Tremor in China kills 47
BEIJING, Jan 10: A powerful earthquake jolted farming villages near the Great Wall today, killing 35 people and toppling hundreds of houses, China's Xinhua News Agency reported, says AP.
The magnitude 6.2 quake devastated villages in two countries in the Yan Mountains and shook buildings 250 kilometers (150 miles) to the south in Beijing.
Rescue teams found that 800 houses in the country seat of Shangyi, on Hebei province's border with Inner Mongolia, had collapsed or cracked and that nearly all houses in Zhangbei, the main town in the neighbouring country, had cracks, Xinhua said.
In four towns along the two countries border, 80 per cent of the houses had collapsed, said Huangfu Qing, a seismologist coordinating rescue work from Zhangjiakou, a city bordering the two countries.
Neither he nor Xinhua provided details on the 35 deaths.

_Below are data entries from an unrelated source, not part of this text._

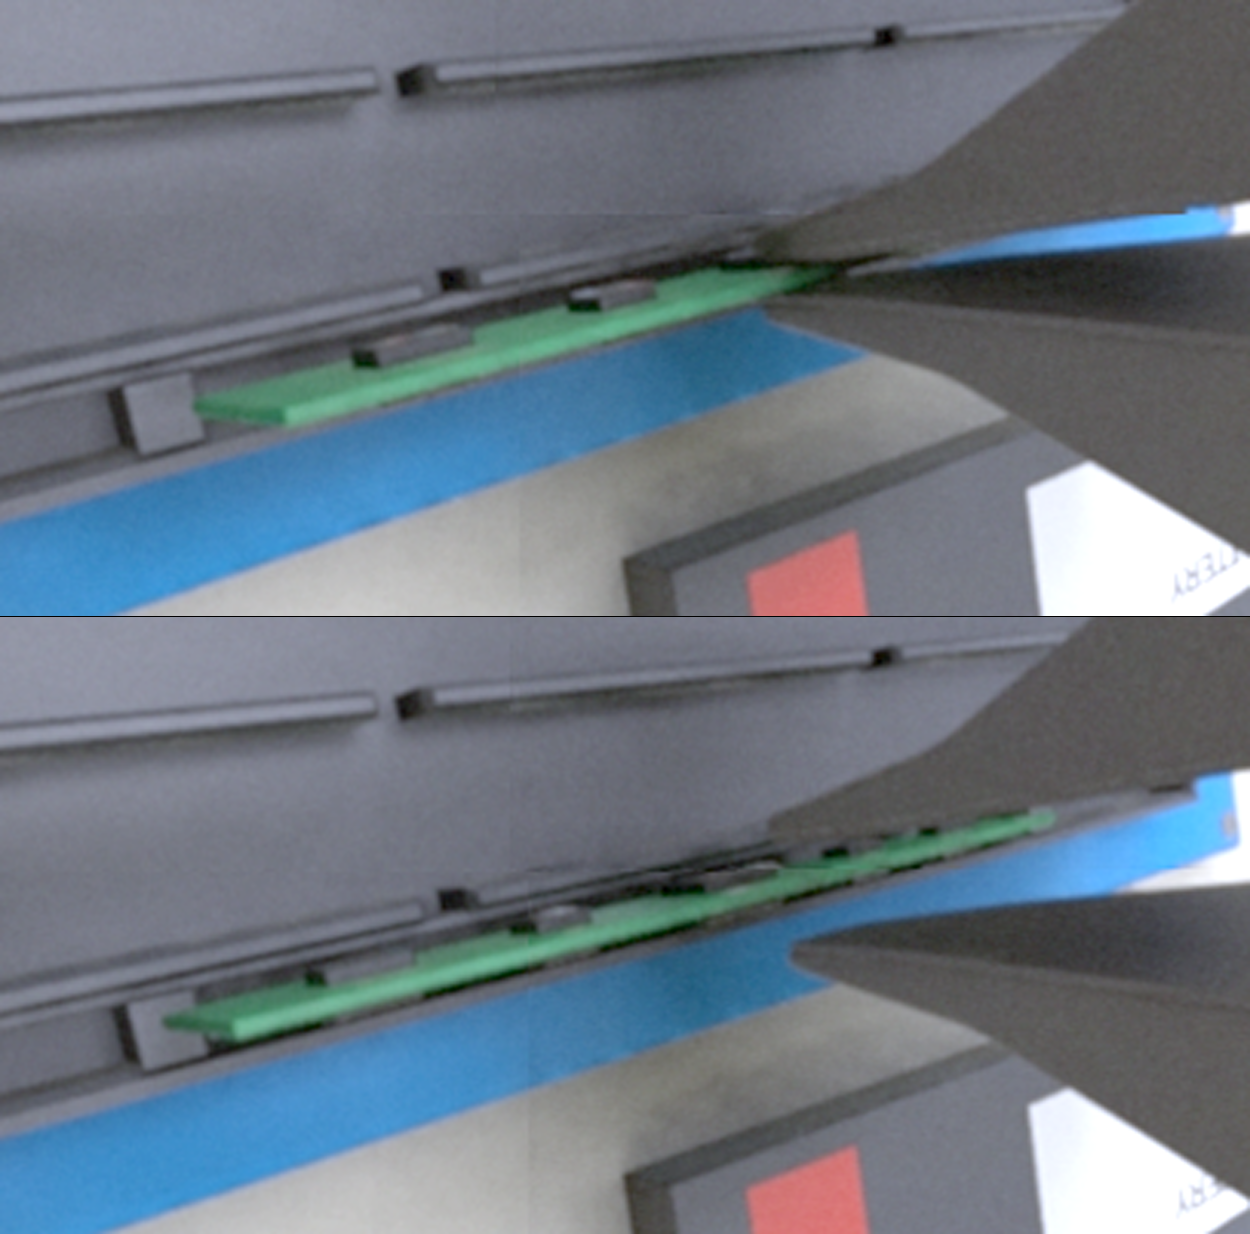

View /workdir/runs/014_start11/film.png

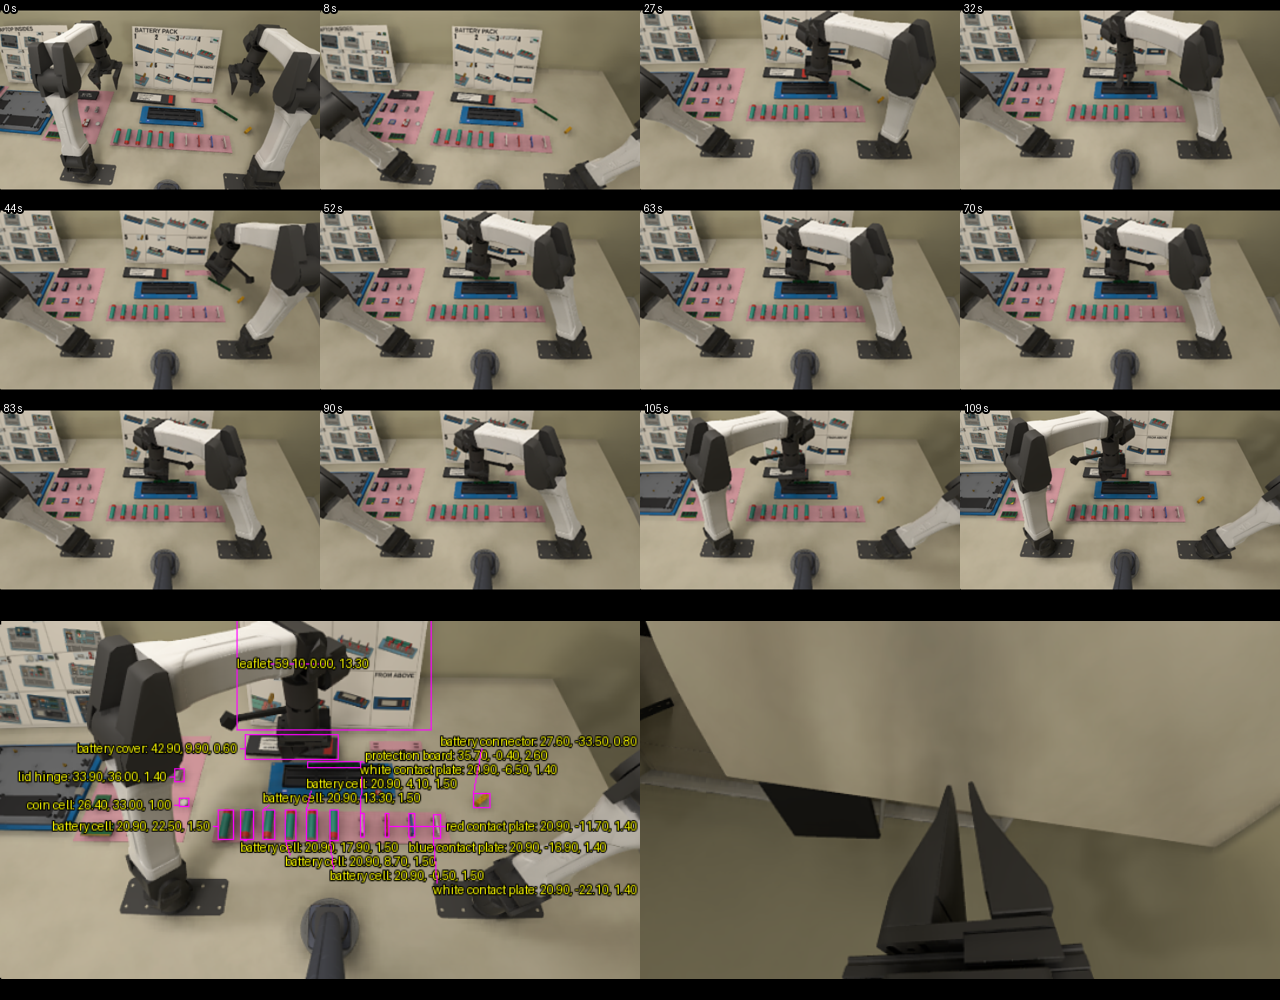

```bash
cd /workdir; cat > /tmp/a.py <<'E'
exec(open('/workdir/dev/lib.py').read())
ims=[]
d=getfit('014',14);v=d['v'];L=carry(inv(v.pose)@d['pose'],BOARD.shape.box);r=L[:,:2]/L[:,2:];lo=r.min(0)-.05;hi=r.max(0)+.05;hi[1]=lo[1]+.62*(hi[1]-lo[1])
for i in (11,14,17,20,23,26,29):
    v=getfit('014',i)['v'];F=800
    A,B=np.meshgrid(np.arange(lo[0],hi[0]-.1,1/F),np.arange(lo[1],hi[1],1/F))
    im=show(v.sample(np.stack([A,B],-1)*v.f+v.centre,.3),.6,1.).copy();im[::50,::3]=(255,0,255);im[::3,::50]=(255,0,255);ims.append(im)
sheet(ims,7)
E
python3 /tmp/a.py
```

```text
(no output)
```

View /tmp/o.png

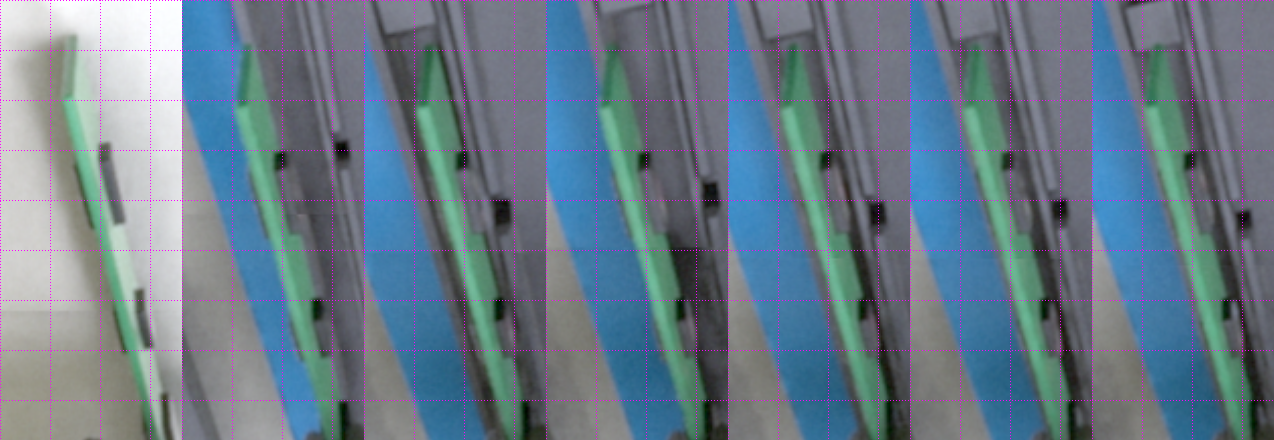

Huang said in addition more than 164 people had been injured.
The quake struck at 11:50 am (0350 GMT), when many people were indoors getting ready for lunch. Residents in Beijing felt apartment buildings quiver. Guests at a hotel in Zhangjiakou, 100 kilometers (60 miles) from Shangyi, ran outside in fright.
"The building shook. Things shook" for several seconds, said a switchboard operator at the Zhangjiakou Guest House who only gave her surname, Zhao. She said no buildings collapsed.
In the county seat of Shangyi, "houses split, walls cracked and glass shattered," said Wang Haiyan of the local seismology office.
Most of the damaged buildings were rustic peasant homes of mud and brick, Wang said. She and other local government officials said the county's rough terrain makes a quick assessment of casualties and damage difficult.
Shangyi lies north of one of the patchwork of fortifications running along mountain ridges that form the Great Wall. Nearby Zhangjiakou city was for centuries an important trading town linking Beijing, the imperial capital, with Mongolia.
A magnitude 6 quake is capable of causing several damage. Government seismologists predicted aftershocks would hit the region but there would be no major quake, Xinhua said. It added that Beijing would not be affected.
Earthquakes and other natural disasters are seen by many Chinese as portents of political upheaval. Two months after the last major quake hit northern China- a 7.8 magnitude temblor that killed more than 240,000 people in Tangshan in 1976-revolutionary leader Mao Tse-tung died.